The religion sections were particularly crowded with volumes reacting to the
claims made in the Code, claims that Jesus married Mary Magdalene and
had children, that the family line resides in France, and that Mary, not Peter,
was supposed to have been the head of the Church.
No one would be worried about this
at all if Brown hadn’t been so vocal about the amount of research he’d put
into his little thriller, and how it was all based on facts. Actually, it’s
mostly based on the work of Michael Baigent, Richard Leigh and Henry Lincoln,
whose work Holy Blood, Holy Grail provides nearly all the speculation
that can be found in Brown’s book. They think so, too, which is why they
are suing him, even though his book has resulted in increased sales of their
books on the subject.
What they didn’t dig up 20 years ago
can be found in several works about the Knights Templar.
Now you might be suspicious of books
by religious groups who want to debunk Brown. After all, it’s in their best
interests to prove him wrong.
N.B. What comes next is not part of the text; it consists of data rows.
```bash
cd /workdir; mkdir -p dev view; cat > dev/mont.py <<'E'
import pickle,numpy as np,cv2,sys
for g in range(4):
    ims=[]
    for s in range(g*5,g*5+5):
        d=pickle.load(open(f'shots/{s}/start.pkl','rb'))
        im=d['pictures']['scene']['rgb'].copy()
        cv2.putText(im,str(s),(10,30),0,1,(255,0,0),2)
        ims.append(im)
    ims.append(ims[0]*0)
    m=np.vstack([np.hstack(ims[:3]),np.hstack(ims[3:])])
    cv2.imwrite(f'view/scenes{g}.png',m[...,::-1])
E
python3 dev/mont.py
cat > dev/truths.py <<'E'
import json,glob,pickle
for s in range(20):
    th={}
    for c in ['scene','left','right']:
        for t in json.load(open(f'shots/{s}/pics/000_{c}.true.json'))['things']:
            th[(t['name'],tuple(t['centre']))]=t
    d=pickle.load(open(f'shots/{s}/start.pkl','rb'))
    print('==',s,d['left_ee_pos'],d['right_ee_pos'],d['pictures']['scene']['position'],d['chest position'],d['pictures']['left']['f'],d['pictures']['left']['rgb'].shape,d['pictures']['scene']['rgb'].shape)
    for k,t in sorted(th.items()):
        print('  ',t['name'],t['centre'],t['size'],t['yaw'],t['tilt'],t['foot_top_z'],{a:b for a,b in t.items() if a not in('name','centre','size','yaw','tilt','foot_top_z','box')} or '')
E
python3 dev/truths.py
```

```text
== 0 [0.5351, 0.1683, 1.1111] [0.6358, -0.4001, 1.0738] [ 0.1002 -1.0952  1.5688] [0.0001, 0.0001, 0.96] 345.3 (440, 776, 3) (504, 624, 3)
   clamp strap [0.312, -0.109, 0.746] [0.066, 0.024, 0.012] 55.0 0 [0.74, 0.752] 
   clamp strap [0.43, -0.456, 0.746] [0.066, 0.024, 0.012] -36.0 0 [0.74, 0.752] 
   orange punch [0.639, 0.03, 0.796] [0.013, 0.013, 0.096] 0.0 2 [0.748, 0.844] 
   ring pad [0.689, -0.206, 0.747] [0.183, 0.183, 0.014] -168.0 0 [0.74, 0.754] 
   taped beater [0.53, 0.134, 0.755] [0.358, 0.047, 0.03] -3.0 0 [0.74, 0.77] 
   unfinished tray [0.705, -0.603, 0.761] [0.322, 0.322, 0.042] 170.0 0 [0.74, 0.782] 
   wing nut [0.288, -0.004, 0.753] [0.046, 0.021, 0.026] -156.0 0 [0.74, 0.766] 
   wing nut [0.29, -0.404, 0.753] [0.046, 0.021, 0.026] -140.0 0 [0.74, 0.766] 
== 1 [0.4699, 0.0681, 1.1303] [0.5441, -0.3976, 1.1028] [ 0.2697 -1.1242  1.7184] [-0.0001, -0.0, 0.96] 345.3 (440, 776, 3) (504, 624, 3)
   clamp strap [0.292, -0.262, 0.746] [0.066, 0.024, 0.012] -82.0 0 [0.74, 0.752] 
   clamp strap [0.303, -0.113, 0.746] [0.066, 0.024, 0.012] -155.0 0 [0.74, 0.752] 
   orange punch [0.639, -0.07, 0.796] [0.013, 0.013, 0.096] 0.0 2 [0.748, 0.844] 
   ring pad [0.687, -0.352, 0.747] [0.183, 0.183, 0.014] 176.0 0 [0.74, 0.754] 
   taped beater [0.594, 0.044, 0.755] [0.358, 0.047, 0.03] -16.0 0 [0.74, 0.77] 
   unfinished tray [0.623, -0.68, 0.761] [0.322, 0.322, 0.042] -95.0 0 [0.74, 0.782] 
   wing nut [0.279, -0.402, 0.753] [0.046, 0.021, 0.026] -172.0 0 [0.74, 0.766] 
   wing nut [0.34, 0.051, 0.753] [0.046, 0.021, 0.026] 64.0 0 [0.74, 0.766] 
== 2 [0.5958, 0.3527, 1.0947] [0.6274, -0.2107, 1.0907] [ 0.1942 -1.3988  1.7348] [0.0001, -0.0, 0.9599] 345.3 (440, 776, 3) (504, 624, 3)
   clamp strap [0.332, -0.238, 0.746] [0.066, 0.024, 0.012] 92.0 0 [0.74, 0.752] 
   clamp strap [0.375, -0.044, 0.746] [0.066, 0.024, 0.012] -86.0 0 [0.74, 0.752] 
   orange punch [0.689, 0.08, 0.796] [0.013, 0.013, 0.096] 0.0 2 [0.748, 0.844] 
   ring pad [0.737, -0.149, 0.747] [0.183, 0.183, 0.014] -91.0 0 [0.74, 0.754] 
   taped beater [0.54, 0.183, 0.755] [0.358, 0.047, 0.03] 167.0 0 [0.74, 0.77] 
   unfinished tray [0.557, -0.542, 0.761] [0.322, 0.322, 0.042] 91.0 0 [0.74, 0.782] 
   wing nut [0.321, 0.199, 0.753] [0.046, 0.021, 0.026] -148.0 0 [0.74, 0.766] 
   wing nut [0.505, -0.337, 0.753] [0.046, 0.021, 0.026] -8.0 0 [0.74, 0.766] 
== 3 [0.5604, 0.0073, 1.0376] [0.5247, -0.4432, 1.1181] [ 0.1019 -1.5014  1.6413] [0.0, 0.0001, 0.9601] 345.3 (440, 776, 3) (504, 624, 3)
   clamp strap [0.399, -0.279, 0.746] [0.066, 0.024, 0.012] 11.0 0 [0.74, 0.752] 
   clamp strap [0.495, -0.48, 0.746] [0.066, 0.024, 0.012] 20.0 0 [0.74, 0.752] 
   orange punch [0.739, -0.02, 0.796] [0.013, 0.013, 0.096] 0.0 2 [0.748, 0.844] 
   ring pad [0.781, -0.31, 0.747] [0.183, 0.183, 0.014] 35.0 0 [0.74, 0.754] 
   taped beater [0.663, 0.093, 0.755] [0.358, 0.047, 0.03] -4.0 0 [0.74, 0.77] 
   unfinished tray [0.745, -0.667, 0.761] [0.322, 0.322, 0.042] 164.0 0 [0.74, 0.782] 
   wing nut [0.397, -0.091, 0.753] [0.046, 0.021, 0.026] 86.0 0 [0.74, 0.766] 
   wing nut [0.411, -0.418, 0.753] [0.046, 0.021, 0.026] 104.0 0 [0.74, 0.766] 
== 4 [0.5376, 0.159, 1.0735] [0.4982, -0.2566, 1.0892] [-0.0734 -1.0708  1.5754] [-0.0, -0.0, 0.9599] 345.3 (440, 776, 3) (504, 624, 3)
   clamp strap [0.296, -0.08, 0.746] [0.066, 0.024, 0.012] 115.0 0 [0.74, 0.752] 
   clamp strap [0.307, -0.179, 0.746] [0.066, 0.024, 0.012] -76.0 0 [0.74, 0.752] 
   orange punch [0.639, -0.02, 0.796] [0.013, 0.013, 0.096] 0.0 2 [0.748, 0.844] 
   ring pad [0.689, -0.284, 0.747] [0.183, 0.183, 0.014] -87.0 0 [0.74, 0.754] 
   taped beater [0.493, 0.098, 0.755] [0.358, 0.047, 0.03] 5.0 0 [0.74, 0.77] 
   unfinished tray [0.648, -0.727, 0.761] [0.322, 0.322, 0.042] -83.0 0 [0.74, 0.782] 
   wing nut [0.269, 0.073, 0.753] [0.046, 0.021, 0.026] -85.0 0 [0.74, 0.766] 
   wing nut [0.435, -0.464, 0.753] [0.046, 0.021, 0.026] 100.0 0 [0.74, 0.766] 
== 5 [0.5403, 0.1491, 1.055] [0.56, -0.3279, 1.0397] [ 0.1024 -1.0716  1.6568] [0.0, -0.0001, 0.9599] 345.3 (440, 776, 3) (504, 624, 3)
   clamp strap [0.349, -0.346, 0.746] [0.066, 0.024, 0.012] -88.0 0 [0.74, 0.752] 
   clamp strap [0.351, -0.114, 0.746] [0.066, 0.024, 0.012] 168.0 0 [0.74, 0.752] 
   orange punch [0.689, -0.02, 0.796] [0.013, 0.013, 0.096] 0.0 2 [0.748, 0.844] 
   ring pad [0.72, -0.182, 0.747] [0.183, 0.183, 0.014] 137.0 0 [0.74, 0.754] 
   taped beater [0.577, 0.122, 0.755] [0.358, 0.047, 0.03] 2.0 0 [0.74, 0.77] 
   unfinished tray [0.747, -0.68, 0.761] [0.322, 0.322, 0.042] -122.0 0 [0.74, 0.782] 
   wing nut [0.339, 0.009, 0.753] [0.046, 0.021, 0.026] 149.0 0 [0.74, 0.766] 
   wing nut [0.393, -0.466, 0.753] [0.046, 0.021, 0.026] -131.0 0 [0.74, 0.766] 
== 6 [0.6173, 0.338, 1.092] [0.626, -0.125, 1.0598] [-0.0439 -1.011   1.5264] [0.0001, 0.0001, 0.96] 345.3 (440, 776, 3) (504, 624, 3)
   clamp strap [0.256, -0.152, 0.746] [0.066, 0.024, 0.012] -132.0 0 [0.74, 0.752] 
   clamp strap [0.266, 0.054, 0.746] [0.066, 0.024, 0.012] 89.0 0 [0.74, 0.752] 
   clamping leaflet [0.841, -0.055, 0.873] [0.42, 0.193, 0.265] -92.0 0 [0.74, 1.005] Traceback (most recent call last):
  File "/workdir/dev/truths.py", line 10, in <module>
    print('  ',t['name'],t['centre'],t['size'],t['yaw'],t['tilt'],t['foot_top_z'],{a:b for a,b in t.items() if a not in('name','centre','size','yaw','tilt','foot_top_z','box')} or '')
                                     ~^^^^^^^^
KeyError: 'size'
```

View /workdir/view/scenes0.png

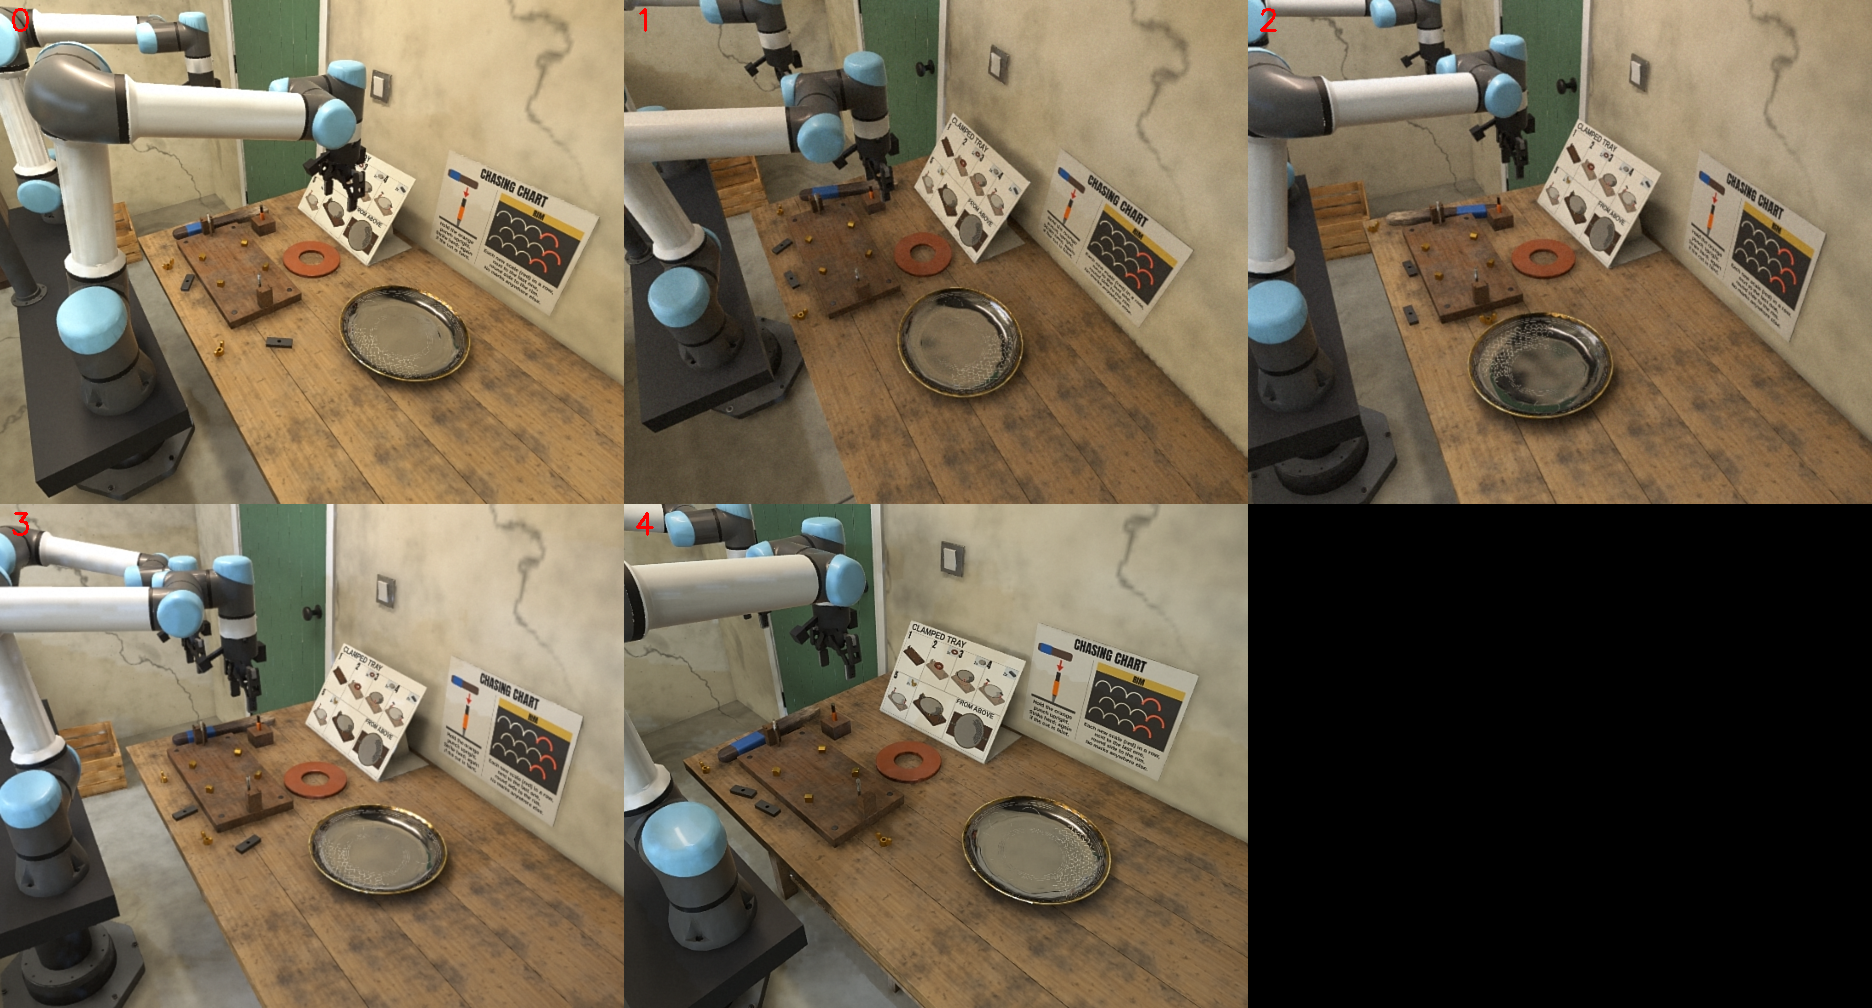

The Rough Guide to the Da Vinci Code doesn’t
come from those sources; the Haags simply take on his research and his facts
without worrying much about his theology. They might even tend to agree with
Brown’s comments about how women have been oppressed by the Church, but that’s
not important because they knock the props out of his “facts” very quickly
and show how derivative his work is.
“Derivative” by the way, is not a slur
when applied to a work in the thriller genre. It only becomes important when
the author claims he didn’t make it all up. After all nobody really worries
about whether there were actually thirty-nine steps where John Buchan claimed
there were. One example from the Rough Guide will serve to prove the
point.
Central to Brown’s plot is the organization
called the Priory of Sion, which he claims is nearly 1,000 years old and has
been keeping this secret all that time. Problem is, the Priory was made up
by a Frenchman named Planard in the 1950s, so the whole elaborate lineage
of those who kept the secret is sheer bunk.
All that said, Brown’s book is fun
to read for what it is.
The Rough Guide, on the other
hand, is an engaging, secular look at his work which punctures the pretensions
of the bestseller. That’s always fun.